Tsuyoshi Okuhara, Hirono Ishikawa, Masafumi Okada, Mio Kato, Takahiro Kiuchi

Abstract

The human papillomavirus (HPV) vaccination percentage among age-eligible girls in Japan is only in the single digits. This signals the need for effective vaccine communication tactics. This study aimed to examine the influence of statistical data and narrative HPV vaccination recommendation massages on recipients' vaccination intentions. This randomized controlled study covered 1,432 mothers who had daughters aged 12-16 years. It compared message persuasiveness among four conditions: statistical messages only; narrative messages of a patient who experienced cervical cancer, in addition to statistical messages; narrative messages of a mother whose daughter experienced cervical cancer, in addition to statistical messages; and a control. Vaccination intentions to have one's daughter(s) receive the HPV vaccine before and after reading intervention materials were assessed. Statistical analysis was conducted using analysis of variance with Tukey's test or Games-Howell post hoc test, and analysis of covariance with Bonferroni correction. Vaccination intentions after intervention in the three intervention conditions were higher than the control condition (p < 0.001). A mother's narrative messages in addition to statistical messages increased HPV vaccination intention the most of all tested intervention conditions. A significant difference in the estimated means of intention with the covariate adjustment for baseline value (i.e., intention before intervention) was found between a mother's narrative messages in addition to statistical messages and statistical messages only (p = 0.040).

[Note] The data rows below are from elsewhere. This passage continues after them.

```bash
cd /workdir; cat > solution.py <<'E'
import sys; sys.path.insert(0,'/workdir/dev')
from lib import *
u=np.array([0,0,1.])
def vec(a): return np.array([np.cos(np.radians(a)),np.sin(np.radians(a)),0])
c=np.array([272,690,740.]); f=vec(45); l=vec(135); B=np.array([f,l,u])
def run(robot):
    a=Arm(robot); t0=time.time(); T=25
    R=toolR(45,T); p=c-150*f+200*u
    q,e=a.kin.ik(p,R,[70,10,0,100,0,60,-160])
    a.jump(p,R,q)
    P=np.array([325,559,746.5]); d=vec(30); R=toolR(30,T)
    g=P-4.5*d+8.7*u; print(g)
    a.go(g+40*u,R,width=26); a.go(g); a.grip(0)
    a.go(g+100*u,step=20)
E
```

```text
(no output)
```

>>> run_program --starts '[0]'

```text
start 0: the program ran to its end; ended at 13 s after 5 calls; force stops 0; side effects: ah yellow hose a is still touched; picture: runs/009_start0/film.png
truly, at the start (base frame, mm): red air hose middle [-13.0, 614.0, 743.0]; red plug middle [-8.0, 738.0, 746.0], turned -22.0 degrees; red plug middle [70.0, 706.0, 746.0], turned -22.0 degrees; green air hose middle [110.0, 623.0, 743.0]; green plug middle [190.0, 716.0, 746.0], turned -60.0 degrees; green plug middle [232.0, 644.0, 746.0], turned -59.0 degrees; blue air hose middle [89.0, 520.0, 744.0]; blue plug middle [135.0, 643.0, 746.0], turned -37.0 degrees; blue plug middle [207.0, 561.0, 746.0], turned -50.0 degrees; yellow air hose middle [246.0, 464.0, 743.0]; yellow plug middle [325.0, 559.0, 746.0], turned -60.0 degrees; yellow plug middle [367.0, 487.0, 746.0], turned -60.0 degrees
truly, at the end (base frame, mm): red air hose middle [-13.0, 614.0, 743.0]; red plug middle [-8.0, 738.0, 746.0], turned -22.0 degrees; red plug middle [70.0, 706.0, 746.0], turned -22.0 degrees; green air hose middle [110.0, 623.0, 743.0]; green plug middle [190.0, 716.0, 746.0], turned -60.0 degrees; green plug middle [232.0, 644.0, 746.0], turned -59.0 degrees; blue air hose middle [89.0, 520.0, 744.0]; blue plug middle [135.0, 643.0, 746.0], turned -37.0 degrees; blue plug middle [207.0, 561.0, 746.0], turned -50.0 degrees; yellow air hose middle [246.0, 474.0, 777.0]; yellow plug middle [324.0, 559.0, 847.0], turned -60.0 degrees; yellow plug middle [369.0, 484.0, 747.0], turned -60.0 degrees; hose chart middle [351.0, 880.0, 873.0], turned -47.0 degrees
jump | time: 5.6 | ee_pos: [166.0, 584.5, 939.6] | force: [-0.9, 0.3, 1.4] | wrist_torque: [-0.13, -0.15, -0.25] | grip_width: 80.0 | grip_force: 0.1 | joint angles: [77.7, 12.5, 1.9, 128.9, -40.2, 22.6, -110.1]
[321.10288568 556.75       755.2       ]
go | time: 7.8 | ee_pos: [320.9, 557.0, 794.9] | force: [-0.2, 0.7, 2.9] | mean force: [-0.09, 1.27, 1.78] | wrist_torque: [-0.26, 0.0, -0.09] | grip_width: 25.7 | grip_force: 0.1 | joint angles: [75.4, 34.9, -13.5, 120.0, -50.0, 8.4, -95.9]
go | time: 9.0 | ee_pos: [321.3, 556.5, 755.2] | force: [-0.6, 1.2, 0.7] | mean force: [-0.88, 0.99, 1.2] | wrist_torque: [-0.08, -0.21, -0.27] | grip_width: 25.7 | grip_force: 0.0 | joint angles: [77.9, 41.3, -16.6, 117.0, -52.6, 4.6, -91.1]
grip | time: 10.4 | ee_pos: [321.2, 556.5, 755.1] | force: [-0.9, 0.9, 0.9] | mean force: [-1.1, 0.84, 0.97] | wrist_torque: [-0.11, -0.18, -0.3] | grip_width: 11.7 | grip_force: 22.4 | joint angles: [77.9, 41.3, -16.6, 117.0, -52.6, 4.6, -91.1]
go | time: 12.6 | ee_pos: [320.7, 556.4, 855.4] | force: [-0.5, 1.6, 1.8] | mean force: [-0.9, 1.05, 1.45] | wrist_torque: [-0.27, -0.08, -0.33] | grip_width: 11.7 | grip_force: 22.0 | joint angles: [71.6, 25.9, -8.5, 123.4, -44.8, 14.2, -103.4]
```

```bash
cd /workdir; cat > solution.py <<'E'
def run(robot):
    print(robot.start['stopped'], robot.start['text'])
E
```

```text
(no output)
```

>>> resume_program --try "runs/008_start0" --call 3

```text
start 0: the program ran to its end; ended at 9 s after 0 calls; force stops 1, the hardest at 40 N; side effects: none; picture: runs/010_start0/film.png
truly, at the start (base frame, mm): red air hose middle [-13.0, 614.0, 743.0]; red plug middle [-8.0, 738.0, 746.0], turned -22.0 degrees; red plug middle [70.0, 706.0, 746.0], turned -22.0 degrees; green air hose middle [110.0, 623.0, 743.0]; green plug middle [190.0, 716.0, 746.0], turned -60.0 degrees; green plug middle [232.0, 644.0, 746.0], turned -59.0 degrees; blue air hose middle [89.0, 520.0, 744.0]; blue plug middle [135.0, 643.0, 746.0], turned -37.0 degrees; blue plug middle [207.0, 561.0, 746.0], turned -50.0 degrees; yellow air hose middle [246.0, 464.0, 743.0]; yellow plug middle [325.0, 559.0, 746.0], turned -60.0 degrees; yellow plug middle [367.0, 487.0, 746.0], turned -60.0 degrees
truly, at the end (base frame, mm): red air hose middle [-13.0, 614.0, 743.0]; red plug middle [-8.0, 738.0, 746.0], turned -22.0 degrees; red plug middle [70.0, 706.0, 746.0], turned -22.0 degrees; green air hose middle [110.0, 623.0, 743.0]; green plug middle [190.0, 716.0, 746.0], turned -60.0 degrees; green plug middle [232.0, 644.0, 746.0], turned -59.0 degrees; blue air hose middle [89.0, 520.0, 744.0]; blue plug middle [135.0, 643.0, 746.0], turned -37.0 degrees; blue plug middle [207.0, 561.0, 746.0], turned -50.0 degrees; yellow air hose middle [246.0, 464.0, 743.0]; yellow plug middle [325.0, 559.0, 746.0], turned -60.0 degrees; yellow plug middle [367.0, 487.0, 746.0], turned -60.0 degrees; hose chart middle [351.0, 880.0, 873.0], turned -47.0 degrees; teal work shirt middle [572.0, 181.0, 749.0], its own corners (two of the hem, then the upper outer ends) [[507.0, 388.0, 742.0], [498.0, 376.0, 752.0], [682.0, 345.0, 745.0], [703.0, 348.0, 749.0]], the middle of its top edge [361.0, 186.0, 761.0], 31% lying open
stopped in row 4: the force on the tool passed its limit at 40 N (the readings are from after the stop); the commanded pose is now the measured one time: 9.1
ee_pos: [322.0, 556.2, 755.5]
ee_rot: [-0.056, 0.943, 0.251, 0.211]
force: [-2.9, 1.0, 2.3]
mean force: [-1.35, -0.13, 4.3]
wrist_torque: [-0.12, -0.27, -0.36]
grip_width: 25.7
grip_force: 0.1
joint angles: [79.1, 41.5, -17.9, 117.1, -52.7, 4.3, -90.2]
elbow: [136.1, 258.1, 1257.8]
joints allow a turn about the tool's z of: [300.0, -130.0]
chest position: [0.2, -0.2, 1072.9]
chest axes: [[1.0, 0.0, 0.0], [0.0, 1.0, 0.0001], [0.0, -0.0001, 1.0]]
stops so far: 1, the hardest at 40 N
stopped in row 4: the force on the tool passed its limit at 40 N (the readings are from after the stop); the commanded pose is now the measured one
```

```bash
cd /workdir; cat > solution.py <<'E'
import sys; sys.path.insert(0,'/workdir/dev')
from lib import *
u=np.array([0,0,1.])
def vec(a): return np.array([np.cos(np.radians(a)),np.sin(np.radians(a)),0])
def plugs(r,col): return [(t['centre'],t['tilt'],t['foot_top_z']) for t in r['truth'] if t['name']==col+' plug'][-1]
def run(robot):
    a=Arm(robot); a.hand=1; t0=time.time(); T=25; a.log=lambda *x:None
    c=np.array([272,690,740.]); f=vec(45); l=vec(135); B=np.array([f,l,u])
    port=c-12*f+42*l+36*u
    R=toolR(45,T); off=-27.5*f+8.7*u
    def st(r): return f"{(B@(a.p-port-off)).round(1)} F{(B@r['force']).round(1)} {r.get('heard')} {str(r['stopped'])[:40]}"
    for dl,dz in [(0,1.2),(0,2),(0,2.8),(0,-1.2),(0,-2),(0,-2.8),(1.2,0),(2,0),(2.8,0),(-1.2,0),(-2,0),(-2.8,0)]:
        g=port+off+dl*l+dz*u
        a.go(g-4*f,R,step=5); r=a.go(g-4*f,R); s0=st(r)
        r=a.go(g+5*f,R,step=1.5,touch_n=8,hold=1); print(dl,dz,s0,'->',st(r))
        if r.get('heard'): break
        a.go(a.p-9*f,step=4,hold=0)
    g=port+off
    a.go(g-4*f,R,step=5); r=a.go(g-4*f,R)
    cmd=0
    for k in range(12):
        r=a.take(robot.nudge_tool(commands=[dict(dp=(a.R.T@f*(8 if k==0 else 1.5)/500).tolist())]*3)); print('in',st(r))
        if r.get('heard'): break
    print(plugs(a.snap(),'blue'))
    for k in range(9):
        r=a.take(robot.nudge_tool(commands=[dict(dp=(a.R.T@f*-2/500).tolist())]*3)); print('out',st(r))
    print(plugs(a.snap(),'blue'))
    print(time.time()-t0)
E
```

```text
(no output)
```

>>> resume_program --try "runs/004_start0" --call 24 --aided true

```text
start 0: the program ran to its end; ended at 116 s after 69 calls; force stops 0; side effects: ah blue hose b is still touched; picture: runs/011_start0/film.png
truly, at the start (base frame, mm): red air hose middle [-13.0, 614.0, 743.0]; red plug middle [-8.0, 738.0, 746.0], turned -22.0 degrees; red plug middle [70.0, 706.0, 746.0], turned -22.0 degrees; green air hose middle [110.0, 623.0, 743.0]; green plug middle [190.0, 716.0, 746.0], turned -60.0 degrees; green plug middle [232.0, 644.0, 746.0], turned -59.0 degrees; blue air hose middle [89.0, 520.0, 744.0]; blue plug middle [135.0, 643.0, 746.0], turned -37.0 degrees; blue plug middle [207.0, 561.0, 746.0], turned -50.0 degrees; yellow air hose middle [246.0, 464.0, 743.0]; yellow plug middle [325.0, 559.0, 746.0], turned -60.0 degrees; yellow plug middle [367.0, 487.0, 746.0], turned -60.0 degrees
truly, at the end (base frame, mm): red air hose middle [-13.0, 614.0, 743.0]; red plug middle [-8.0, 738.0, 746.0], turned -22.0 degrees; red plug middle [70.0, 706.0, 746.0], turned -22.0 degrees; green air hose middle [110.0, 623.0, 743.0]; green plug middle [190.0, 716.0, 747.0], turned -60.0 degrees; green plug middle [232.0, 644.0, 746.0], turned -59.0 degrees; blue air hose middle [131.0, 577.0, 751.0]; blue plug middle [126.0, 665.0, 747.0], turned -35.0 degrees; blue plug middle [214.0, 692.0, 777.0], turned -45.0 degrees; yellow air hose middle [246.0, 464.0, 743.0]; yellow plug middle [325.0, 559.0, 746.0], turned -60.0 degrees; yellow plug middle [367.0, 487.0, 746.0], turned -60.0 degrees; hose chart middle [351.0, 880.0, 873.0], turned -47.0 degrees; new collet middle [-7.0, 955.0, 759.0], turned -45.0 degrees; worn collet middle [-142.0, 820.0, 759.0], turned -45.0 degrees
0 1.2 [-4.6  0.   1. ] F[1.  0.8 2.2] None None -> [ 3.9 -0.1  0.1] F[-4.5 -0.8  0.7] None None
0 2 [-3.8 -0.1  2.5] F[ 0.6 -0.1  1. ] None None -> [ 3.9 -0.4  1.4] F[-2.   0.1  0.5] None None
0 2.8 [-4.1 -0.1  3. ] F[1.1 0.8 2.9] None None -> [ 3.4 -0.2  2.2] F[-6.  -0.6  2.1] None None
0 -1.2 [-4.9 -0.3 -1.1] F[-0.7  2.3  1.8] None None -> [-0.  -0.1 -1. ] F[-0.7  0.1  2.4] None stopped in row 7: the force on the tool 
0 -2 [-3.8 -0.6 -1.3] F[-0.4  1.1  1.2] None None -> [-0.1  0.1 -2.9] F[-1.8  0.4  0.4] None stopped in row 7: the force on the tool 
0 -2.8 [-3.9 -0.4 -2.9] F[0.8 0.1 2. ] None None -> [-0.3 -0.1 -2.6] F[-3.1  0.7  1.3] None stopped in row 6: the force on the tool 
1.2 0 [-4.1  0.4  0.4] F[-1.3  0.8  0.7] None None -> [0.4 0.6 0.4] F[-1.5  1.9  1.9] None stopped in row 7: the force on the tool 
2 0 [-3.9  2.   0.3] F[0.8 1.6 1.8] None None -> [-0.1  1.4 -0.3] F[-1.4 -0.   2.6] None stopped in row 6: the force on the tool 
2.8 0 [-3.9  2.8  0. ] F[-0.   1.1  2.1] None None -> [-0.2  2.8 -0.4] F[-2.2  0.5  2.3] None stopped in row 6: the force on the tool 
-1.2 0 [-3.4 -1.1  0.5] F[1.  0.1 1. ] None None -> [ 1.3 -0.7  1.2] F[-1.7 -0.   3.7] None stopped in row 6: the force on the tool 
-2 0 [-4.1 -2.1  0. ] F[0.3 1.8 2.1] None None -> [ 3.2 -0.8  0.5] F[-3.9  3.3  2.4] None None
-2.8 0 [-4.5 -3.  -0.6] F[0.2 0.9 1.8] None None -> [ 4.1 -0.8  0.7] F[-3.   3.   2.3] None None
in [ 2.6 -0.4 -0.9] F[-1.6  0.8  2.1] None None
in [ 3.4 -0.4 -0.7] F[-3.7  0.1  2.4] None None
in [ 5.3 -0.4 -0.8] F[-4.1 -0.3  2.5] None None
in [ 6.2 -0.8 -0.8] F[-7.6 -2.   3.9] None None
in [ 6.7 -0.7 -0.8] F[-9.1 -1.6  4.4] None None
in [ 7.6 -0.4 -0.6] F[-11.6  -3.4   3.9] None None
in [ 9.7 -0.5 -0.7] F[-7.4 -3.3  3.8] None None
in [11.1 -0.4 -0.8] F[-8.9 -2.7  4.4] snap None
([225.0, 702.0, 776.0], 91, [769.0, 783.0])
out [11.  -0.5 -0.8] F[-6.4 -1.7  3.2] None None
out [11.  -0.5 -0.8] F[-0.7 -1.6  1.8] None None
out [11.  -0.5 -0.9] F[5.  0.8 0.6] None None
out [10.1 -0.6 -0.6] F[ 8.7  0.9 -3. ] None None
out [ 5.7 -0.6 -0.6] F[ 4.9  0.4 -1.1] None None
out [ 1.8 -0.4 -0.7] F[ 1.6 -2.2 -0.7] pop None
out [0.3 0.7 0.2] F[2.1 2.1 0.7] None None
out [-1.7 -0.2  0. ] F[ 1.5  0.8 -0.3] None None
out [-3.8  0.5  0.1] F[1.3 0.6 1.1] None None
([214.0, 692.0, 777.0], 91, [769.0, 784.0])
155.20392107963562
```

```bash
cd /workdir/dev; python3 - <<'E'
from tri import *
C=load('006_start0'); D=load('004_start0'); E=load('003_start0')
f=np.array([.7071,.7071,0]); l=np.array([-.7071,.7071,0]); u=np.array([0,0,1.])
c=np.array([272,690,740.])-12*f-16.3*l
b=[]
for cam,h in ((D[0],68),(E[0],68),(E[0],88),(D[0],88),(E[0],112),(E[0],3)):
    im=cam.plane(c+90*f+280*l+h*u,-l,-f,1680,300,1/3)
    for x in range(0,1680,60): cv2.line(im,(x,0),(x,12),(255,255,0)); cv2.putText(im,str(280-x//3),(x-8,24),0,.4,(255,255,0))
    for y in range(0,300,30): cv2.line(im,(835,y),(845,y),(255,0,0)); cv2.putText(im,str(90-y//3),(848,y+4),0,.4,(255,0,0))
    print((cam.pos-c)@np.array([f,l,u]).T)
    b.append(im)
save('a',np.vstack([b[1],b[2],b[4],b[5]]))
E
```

Mothers' narrative messages may be persuasive when targeting mothers for promoting HPV vaccination. This may be because mothers can easily relate to and identify with communications from other mothers. However, for effective HPV vaccine communication, further studies are needed to understand more about persuasive differences in terms of statistics, narratives, and narrators. Directions for future research are also suggested.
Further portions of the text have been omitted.